Reliving the Past: The Worlds of Social History

Synopsis

Five historians uncover the ties between people's daily routines and the all-encompassing framework of their lives. They trace the processes of social construction in Western Europe, the United States, Latin America, Africa, and China, discussing both the historical similarities and the ways in which individual history has shaped each area's development. They stress the need for a social history that connects individuals to major ideological, political, and economic transformations.

Excerpt

The emergence of social history in the 1960s and 1970s as an innovative intellectual movement profoundly affected historical consciousness by broadening both the subject matter and methods of history. The new praxis had a liberating quality. Pointing to the records of ordinary lives as a source of evidence, social historians called into question the merit of using the acts of elites as a measure of the past and challenged historians in general to reexamine their assumptions, regardless of their ideological commitments. This infusion of new evidence and technique inspired reappraisal of theory as well as detailed evocation of a new past. But social historians have embraced so many problems and have engaged in so many inquiries that the field now needs reordering. The reflections by five historians offered in the following chapters are meant as part of this reassessment. Our interest is in the future of social history and in the integration of varied studies in large syntheses. We are not concerned specifically with the history of ordinary people--inasmuch as significant proportions of this history have now been written--but with the ways specialists of different regions of the world choose to see the connections between major transformations--ideological, political, economic, and social--and the form and character of lives shaped in different environments.
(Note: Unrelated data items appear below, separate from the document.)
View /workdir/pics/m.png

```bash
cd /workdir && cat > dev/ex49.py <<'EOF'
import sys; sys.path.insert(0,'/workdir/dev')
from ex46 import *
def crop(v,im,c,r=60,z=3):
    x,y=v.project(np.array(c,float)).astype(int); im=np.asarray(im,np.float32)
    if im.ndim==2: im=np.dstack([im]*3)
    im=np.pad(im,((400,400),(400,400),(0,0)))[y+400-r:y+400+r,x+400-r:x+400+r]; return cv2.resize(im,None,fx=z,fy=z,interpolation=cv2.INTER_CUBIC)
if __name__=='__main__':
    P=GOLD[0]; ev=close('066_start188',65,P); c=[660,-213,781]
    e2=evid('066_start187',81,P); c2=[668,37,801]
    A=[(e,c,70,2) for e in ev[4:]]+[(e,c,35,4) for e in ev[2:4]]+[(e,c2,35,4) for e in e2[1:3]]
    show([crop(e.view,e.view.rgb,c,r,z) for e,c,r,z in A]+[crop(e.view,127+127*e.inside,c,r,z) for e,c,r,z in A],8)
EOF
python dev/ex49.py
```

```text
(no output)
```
The factors that contributed to the pivotal role of social history during the last thirty years are well known. First, its growth paralleled the demographic surge of historians. The new field benefited from an unprecedented number of able young intellectuals who shared in the excitement of enlarging the vision of history. Second, the methods of social history were enriched by the post-World War II discourse between scientists and humanists at universities and research institutes. In particular, social historians drew methods from all of . . .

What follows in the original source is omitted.